The genetics of preimplantation embryonic arrest: the role of aneuploidies

PURPOSE OF THE REVIEW: Aneuploidy is a major cause of embryonic arrest. While meiotic aneuploidies, especially maternal, are a well-documented cause of embryo and fetal arrest, increasing evidence highlights the crucial role played by mitotic aneuploidies. This review explores the molecular and cellular pathways underlying these abnormalities, focusing on abnormal cleavage, chromatin cohesion, spindle stability, maternal effect genes, and mitochondria. RECENT FINDINGS: Approximately half of human embryos cease development in vitro or shortly after transfer to the uterus. Genetic investigation of these embryos has highlighted that 90% of these exhibit aneuploidies. Surprisingly, most of these arise from errors during the early mitotic divisions of preimplantation embryos. These findings strongly correlate with disruptions of early cleavage possibly due to faulty spindle assembly or mitochondrial dysfunction during the in-vitro development.

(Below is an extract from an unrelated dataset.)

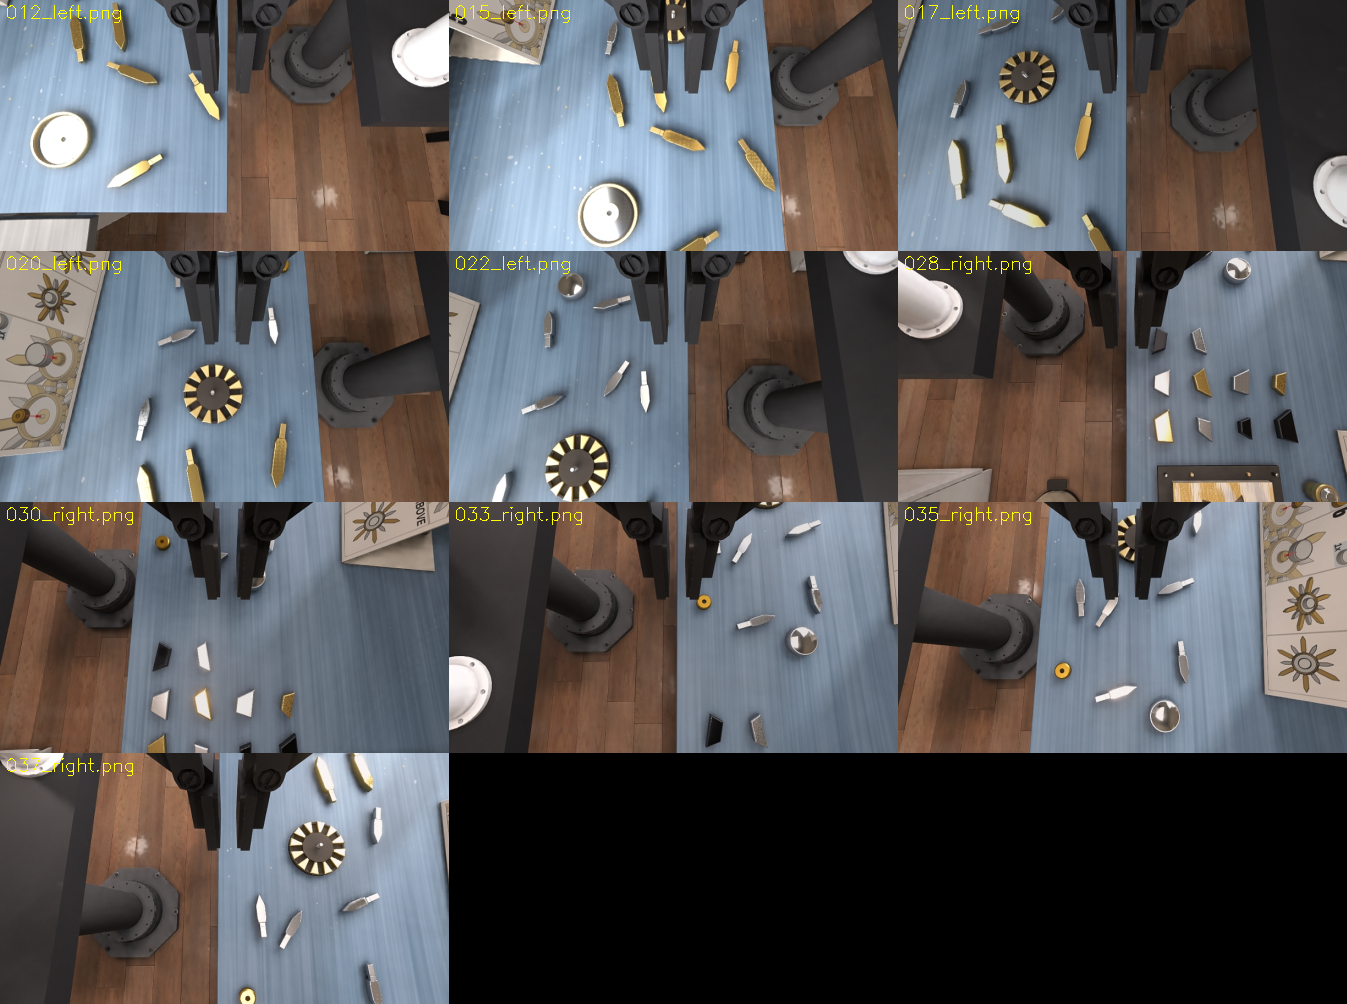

Moreover, maternal effects, such as faulty meiotic recombination and variants in maternal effect genes involved in the subcortical maternal complex, may further predispose the embryo to high rates of chromosomal imbalance. SUMMARY: Meiotic and mitotic aneuploidies play a significant role in embryo arrest, yet their molecular and cellular origin are not well understood. Investigating these pathways may lead to interventions that could be developed to improve success rates with IVF or even fertility rates in general.